Im trying to display all raw in my family_spouse table

code

      <?php 



    $query = "SELECT FROM family_spouse";
    $result = mysql_query ($query);

    echo "<table border='1'>
    <tr>
    <th>Family Type</th>
    <th>Name</th>
    <th>Gender</th>
    </tr>";

    while($row = mysql_fetch_array($result))
    {
    echo "<tr>";
    echo "<td>" . $row['spouse_type'] . "</td>";
    echo "<td>" . $row['spouse_name'] . "</td>";
    echo "<td>" . $row['spouse_gender'] . "</td>";
    echo "</tr>";
    }
    echo "</table>";

    ?>

when i run the code, this error appear Warning: mysql_fetch_array() expects parameter 1 to be resource, boolean given in C:\wamp\www\eprofile\dashboard.php on line 598

line 598

while($row = mysql_fetch_array($result))

You're missing an * after `SELECT`. It should be `"SELECT * FROM family_spouse`. Also, `mysql` is deprecated. It's development status is "Maintenance Only" it will probably not be supported in the near future. http://www.php.net/manual/en/mysqlinfo.api.choosing.php — Jacques ジャック, Oct 08 '13 at 02:06

score 1 · Accepted Answer · answered Oct 08 '13 at 01:53

The error is in your query, which probably should be:

$query = "SELECT * FROM family_spouse";

You'd know this if you bothered to check the return value of your query.

Assuming you have connected to your database properly you should do this:

$query = "SELECT * FROM family_spouse";
$result = mysql_query($query) or die(mysql_error());

Note that mysql_*() is deprecated, and you should be using mysqli_* or PDO.

Up-vote for the `mysql*` being deprecated. – Jacques ジャック Oct 08 '13 at 02:07 — Jacques ジャック, Oct 08 '13 at 02:07

score 0 · Answer 2 · answered Oct 08 '13 at 01:53

The error you're receiving means that the SQL query you're executing resulted in an error:

$query = "SELECT FROM family_spouse";

You didn't list any columns here; try updating this line to:

$query = "SELECT * FROM family_spouse";

To view the actual error (in the event that you receive additional ones in the future), you can use mysql_error(); You can combine your query with mysql_error() like:

if ($result = mysql_query ($query)) {
    // display the results
} else {
    echo 'Error: ' . mysql_error();
}

Side note (not answer specific):
You should consider using the MySQLi or PDO libraries instead of the outdated/unsupported mysql_ methods.
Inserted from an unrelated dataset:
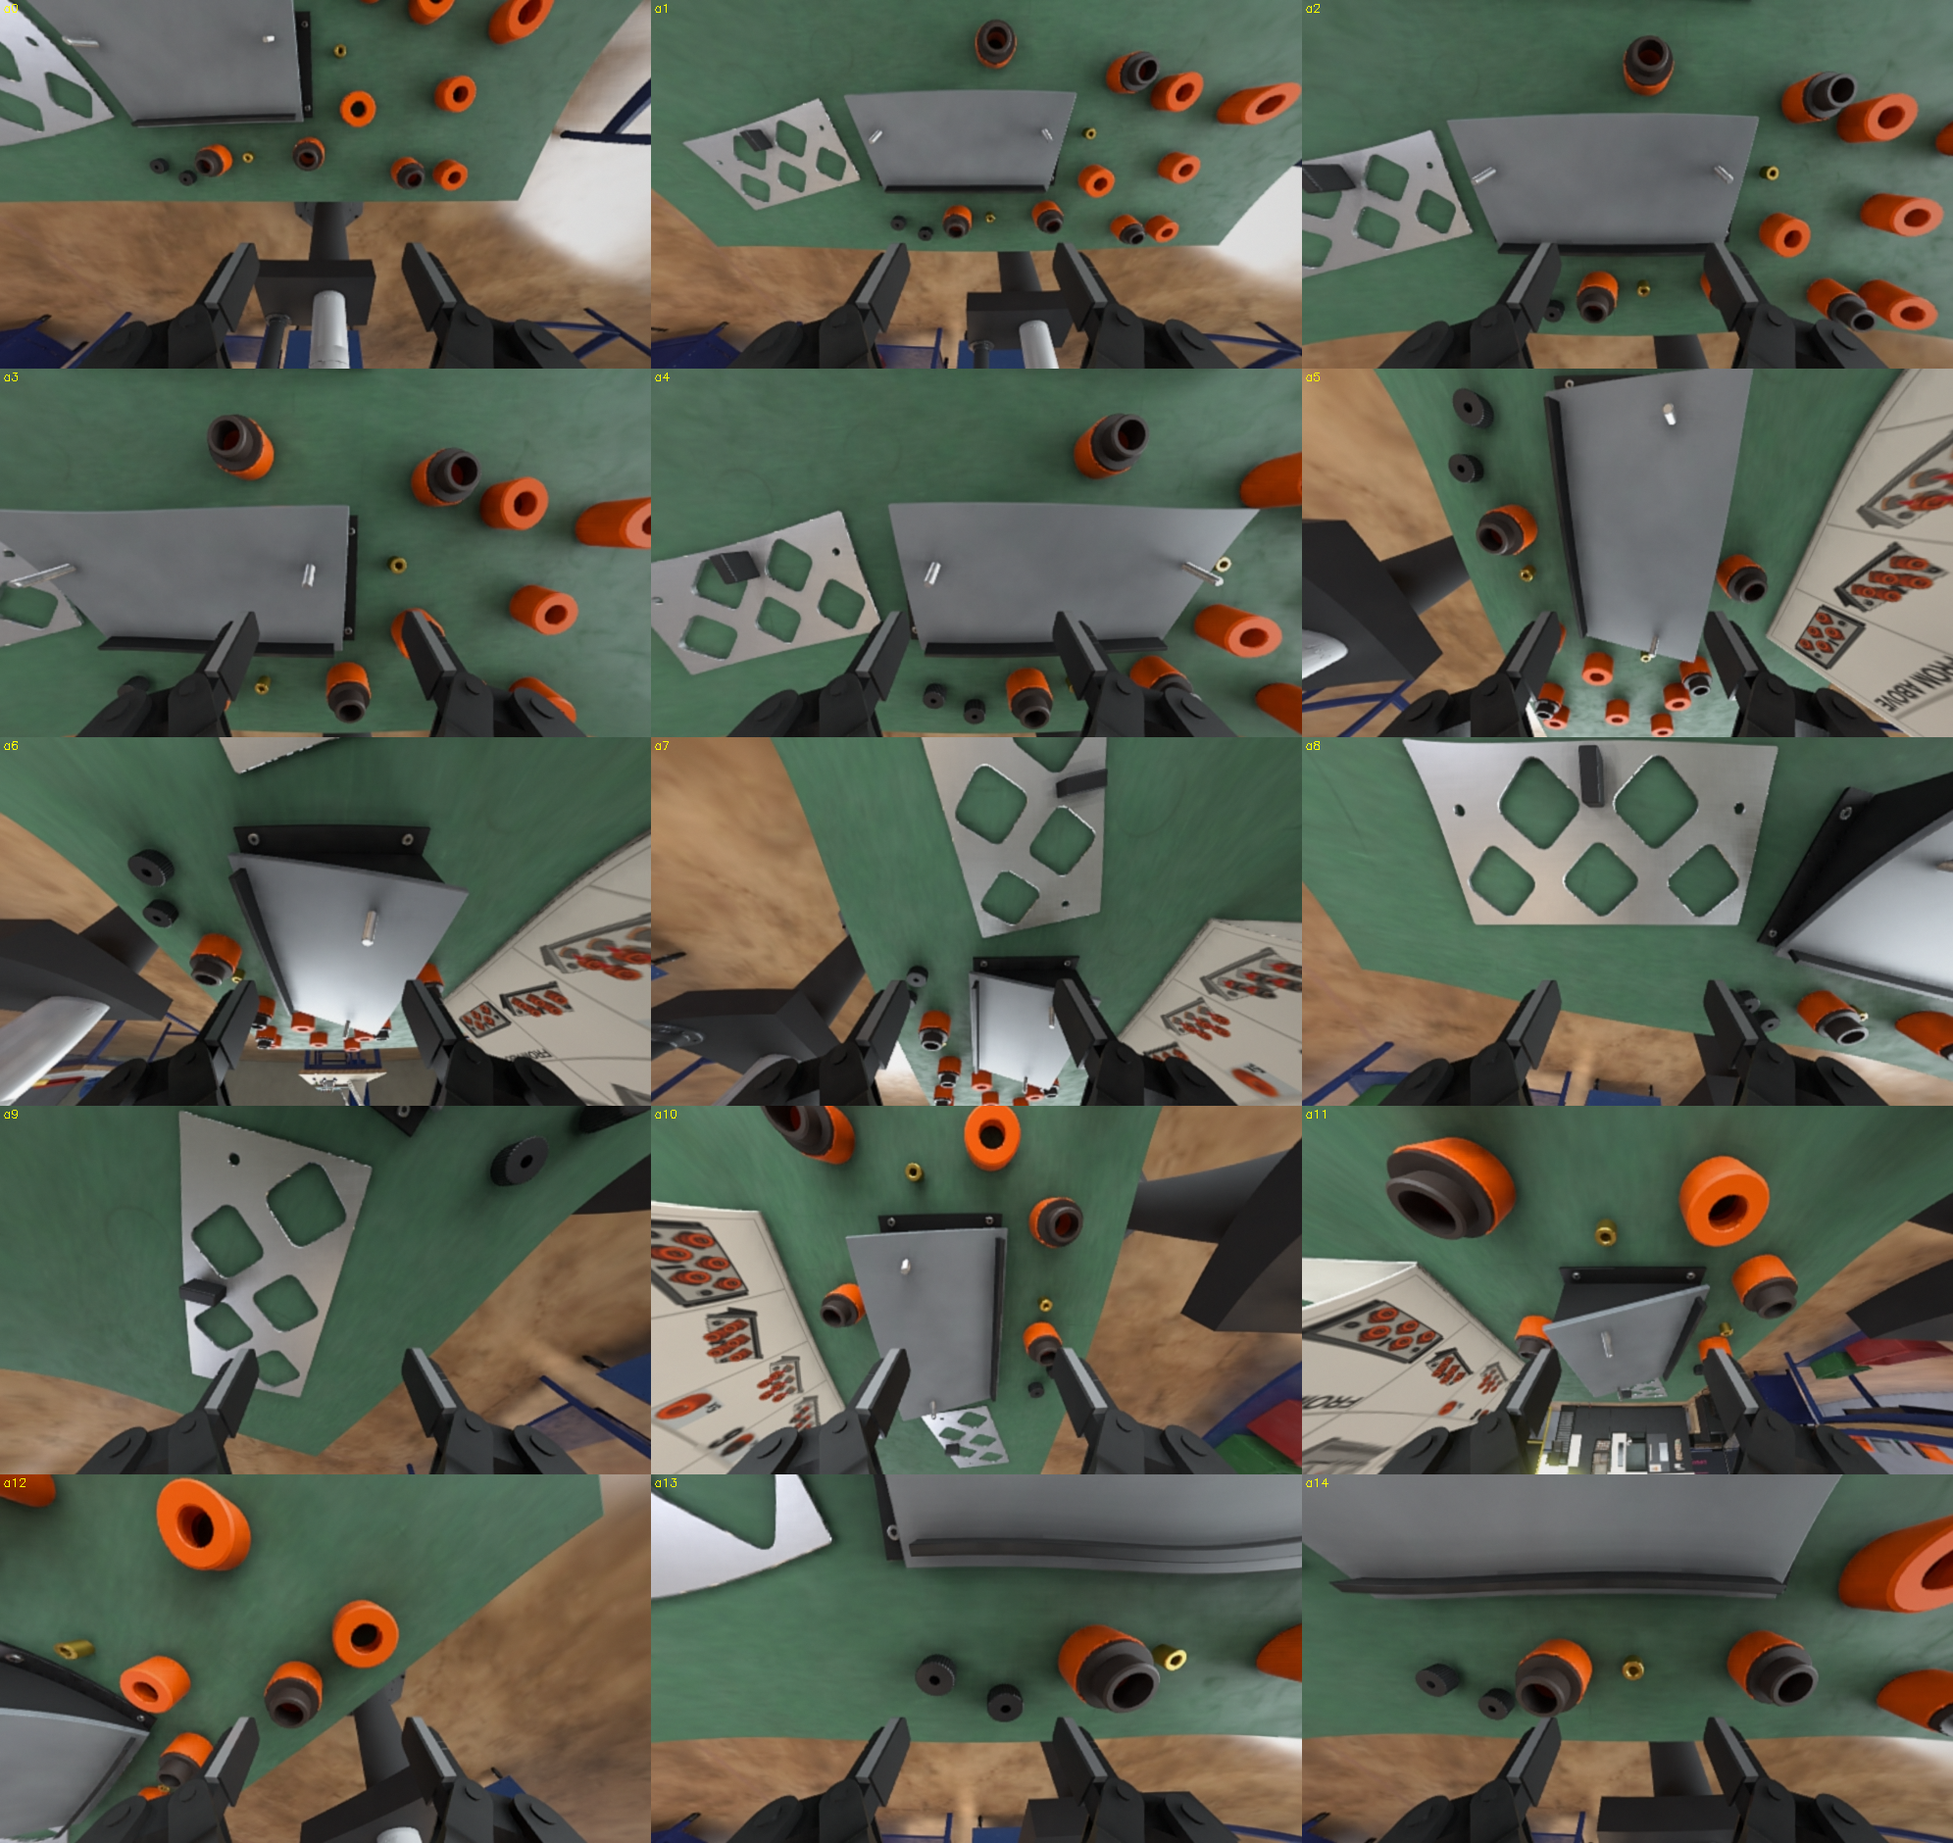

Tamil Selvan C · Answer 3 · 2014-04-04T16:42:03.093

0

Your query is failing and therefore not producing a query resource, but instead producing FALSE.

Change

$query = "SELECT FROM family_spouse";

to

$query = "SELECT * FROM family_spouse";

Note: mysql_() function is deprecated, and you should be using mysqli_ or PDO.
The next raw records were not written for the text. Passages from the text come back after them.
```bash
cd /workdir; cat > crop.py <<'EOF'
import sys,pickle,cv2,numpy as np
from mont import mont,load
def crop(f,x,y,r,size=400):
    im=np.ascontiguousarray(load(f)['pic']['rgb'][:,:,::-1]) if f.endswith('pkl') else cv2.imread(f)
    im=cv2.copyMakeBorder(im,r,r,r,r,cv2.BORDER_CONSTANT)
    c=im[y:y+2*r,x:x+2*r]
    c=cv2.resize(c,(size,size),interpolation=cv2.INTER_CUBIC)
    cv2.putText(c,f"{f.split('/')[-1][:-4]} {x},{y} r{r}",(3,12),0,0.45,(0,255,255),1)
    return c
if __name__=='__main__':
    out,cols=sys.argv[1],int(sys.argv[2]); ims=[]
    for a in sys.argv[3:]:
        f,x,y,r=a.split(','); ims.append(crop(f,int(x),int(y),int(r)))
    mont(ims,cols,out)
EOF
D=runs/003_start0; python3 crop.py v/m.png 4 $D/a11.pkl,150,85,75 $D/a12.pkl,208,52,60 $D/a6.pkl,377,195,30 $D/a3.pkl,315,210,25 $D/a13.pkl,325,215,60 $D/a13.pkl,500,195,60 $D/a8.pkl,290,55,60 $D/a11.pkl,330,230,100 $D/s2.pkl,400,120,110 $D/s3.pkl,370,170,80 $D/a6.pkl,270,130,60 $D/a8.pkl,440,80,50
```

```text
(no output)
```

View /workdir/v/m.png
edited Apr 04 '14 at 16:42

answered Oct 08 '13 at 01:53

Tamil Selvan C

19,232
12
49
68

thanks for notice * symbol. – afifi Oct 08 '13 at 02:06

score 0 · Answer 4 · answered Oct 08 '13 at 01:54

0

I think what you want for the query is

SELECT * FROM family_spouse

(note the added asterisk)

answered Oct 08 '13 at 01:54

Joshua Nelson

591
2
10

score 0 · Answer 5 · answered Oct 08 '13 at 01:55

0

Update the query to this!

$query = "SELECT * FROM family_spouse";

The * means "ALL". So, select ALL from family_spouse!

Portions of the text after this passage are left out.